Insights into the mechanism of oxidation of dihydroorotate to orotate catalysed by human class 2 dihydroorotate dehydrogenase: a QM/MM free energy study

Abstract

The dihydroorotate dehydrogenase (DHOD) enzyme catalyzes the unique redox reaction in the de novo pyrimidine biosynthesis pathway. In this reaction, the oxidation of dihydroorotate (DHO) to orotate (OA) and reduction of the flavin mononucleotide (FMN) cofactor is catalysed by DHOD. The class 2 DHOD, to which the human enzyme belongs, was experimentally shown to follow a stepwise mechanism but the data did not allow the determination of the order of bond-breaking in a stepwise oxidation of DHO. The goal of this study is to understand the reaction mechanism at the molecular level of class 2 DHOD, which may aid in the design of inhibitors that selectively impact the activity of only certain members of the enzyme family. In this paper, the catalytic mechanism of oxidation of DHO to OA in human DHOD was studied using a hybrid Quantum Mechanical/Molecular Mechanical (QM/MM) approach and Molecular Dynamics (MD) simulations. The free energy barriers calculated reveal that the mechanism in human DHOD occurs via a stepwise reaction pathway. In the first step, a proton is abstracted from the C₅ of DHO to the deprotonated Ser215 side chain.
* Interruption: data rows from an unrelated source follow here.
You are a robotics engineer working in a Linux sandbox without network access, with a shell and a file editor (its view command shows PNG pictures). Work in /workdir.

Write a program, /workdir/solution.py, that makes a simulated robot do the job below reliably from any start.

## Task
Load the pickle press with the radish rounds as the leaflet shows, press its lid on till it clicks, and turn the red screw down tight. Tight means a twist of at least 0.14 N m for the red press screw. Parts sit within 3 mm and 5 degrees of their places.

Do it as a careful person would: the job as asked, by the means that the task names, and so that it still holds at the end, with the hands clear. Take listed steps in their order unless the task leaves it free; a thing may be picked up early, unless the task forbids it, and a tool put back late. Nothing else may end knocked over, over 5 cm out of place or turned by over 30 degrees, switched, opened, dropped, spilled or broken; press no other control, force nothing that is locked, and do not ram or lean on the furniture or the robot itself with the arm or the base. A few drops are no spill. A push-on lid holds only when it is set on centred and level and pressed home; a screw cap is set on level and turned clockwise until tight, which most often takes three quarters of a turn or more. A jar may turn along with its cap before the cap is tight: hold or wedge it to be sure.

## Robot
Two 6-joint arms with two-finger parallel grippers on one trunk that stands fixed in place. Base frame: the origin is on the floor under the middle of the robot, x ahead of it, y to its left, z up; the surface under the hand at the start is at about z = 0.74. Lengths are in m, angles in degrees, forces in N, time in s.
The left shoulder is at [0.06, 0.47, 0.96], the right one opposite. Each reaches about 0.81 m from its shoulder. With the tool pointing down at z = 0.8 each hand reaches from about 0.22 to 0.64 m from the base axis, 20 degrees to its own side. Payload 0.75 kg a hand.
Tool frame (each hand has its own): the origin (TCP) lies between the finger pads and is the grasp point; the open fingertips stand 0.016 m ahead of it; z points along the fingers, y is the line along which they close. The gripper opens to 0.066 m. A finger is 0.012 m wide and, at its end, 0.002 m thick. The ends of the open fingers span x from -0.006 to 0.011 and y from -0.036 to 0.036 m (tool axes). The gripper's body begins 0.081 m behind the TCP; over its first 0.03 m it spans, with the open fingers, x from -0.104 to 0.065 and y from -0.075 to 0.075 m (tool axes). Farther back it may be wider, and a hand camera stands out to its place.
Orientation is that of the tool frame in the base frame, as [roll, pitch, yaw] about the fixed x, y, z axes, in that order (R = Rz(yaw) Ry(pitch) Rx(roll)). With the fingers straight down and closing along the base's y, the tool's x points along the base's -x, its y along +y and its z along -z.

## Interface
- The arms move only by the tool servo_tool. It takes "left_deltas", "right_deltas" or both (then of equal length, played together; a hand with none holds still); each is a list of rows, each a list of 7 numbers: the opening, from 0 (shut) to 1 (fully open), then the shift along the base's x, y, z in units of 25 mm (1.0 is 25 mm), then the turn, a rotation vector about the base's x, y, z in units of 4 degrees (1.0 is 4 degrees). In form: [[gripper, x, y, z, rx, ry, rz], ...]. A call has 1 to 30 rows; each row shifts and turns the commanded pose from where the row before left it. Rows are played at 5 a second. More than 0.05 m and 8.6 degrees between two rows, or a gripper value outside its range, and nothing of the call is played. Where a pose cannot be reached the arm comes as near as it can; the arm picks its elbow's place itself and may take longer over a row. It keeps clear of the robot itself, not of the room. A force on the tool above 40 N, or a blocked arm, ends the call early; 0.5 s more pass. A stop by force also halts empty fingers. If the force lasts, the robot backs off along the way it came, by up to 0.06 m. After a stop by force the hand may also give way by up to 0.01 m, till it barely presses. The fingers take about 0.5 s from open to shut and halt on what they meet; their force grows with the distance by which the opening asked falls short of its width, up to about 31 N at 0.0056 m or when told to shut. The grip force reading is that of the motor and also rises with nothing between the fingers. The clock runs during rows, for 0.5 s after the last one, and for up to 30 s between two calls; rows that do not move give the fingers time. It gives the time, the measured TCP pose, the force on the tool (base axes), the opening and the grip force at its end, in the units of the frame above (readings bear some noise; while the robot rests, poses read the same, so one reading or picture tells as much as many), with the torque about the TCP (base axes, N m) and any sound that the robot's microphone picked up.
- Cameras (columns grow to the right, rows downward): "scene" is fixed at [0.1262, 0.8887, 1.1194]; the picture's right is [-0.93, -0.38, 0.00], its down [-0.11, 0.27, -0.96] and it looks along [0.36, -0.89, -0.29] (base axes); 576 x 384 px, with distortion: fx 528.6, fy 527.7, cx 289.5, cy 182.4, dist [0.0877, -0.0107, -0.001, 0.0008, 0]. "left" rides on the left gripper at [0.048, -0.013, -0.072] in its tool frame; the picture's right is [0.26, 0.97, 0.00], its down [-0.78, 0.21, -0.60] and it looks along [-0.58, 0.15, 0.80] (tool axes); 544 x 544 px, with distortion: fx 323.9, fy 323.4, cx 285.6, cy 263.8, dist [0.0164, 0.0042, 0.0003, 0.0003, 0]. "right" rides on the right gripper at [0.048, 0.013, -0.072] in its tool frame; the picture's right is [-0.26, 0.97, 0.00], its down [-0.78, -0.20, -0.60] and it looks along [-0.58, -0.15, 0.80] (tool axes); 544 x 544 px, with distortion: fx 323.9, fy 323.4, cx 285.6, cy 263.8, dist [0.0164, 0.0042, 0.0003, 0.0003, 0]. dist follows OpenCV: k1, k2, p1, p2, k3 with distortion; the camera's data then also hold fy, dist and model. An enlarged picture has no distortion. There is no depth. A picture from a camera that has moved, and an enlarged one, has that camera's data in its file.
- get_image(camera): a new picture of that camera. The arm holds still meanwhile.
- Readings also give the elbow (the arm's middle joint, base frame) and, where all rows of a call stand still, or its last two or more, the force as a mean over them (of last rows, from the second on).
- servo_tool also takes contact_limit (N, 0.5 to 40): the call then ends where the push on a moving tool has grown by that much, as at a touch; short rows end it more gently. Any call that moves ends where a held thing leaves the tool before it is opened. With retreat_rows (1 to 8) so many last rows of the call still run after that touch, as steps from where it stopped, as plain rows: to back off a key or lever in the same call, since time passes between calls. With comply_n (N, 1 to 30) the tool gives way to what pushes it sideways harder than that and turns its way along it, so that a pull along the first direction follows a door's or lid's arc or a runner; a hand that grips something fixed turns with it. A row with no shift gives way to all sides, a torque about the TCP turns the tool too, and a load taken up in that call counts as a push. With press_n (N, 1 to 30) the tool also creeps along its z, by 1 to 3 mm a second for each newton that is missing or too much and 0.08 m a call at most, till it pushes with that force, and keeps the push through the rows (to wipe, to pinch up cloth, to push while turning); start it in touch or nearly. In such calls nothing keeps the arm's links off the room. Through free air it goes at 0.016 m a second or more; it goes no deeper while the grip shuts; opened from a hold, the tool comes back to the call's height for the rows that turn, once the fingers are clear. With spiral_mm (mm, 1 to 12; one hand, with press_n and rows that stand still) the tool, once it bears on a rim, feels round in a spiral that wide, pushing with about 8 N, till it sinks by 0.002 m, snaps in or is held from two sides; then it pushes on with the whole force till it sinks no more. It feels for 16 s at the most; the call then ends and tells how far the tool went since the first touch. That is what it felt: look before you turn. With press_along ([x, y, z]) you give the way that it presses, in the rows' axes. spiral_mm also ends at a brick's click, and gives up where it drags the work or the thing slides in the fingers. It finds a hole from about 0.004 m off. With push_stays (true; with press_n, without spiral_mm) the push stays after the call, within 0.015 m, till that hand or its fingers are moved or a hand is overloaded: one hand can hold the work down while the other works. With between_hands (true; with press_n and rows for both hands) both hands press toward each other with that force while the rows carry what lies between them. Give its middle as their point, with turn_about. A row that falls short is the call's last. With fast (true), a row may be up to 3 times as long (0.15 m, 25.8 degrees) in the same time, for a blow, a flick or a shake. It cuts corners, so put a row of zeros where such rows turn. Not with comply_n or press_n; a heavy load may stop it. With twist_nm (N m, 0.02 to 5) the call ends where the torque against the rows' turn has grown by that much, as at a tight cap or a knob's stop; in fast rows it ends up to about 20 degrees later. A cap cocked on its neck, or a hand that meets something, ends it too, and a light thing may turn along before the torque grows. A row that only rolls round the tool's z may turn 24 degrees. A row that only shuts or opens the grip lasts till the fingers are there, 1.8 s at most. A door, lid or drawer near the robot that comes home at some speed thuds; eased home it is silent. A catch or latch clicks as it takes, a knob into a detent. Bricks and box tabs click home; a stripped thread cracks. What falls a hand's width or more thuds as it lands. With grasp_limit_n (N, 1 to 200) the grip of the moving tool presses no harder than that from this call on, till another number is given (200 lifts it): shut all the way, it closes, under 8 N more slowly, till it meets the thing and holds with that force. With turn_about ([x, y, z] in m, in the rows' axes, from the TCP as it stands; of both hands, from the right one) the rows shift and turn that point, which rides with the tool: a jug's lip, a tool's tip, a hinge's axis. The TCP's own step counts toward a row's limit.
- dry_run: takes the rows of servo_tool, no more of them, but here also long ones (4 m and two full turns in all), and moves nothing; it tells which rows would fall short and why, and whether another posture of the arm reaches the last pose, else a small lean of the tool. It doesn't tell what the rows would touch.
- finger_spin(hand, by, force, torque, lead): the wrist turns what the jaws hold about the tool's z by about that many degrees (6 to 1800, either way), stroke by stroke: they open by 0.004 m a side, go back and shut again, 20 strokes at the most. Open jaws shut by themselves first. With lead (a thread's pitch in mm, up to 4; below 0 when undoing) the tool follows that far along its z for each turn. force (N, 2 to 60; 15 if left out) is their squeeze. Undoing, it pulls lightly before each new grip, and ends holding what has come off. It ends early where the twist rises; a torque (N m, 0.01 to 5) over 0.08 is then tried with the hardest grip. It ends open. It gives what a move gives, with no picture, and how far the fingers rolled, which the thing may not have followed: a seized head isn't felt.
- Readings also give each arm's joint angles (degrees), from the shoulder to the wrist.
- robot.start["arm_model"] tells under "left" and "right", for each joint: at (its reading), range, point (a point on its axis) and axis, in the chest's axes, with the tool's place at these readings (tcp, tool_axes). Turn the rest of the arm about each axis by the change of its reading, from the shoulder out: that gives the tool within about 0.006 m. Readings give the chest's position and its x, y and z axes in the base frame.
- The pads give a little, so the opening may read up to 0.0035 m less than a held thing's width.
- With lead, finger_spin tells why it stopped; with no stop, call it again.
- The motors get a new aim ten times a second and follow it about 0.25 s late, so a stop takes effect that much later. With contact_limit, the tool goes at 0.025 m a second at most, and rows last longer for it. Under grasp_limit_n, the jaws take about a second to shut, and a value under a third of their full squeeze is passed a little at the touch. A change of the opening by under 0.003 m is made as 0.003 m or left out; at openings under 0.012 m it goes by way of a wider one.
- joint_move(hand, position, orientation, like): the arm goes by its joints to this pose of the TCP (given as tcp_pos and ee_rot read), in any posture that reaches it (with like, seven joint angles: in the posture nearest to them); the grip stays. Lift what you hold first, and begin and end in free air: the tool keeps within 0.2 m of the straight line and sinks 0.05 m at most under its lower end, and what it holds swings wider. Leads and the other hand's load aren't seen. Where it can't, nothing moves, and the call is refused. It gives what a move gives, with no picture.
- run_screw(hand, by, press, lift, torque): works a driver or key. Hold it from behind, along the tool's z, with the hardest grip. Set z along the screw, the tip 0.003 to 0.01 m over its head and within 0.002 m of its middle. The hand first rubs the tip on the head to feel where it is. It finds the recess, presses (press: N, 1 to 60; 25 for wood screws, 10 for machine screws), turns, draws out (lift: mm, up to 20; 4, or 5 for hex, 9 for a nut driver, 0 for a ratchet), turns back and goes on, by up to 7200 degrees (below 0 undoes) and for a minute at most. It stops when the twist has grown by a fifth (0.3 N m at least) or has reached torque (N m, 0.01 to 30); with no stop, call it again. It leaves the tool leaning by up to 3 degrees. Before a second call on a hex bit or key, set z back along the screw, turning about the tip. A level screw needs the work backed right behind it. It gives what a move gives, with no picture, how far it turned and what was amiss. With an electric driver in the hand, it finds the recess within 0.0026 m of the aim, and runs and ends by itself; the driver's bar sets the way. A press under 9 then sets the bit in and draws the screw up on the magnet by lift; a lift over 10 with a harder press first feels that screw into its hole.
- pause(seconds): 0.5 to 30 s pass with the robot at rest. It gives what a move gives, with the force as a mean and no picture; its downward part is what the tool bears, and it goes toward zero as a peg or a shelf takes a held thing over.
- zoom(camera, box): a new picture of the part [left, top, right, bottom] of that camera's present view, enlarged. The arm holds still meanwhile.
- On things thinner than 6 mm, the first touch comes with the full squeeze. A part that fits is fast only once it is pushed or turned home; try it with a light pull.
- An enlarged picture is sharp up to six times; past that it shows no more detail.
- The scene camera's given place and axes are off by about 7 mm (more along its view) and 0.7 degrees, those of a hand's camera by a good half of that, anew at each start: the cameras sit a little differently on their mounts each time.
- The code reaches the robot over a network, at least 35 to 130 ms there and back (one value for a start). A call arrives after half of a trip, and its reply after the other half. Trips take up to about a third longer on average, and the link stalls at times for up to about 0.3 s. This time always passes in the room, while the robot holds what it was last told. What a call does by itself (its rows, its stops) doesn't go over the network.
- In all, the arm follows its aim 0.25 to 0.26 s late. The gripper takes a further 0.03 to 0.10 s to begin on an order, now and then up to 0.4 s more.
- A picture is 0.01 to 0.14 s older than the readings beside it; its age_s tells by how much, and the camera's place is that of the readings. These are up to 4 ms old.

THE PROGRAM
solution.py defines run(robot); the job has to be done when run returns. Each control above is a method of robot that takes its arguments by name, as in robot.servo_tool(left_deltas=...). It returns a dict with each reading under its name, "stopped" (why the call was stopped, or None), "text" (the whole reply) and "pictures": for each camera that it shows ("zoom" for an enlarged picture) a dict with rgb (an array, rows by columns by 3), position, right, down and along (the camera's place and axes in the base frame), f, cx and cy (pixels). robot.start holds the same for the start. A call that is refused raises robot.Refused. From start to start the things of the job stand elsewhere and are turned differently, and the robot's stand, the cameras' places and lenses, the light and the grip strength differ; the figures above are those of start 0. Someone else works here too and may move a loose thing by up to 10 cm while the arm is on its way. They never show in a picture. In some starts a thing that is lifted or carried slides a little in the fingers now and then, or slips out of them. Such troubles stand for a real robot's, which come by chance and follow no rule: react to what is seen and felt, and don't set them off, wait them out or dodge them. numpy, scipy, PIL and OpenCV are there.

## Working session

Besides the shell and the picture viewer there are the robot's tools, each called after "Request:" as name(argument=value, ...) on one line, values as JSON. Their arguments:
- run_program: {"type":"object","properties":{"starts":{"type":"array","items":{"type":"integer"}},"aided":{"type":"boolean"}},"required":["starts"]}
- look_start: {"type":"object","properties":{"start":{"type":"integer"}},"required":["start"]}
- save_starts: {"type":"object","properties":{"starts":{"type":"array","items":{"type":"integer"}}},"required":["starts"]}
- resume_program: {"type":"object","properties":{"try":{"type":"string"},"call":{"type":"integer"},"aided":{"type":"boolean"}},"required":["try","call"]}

Whereas, in the second step, the transfer of the hydride or hydride equivalent from the C₆ of DHO to the N₅ of FMN, where free energy barrier calculated by the DFT/MM level is 10.84 kcal mol⁻¹. Finally, a residual decomposition analysis was carried out in order to elucidate the influence of the catalytic region residues during DHO oxidation.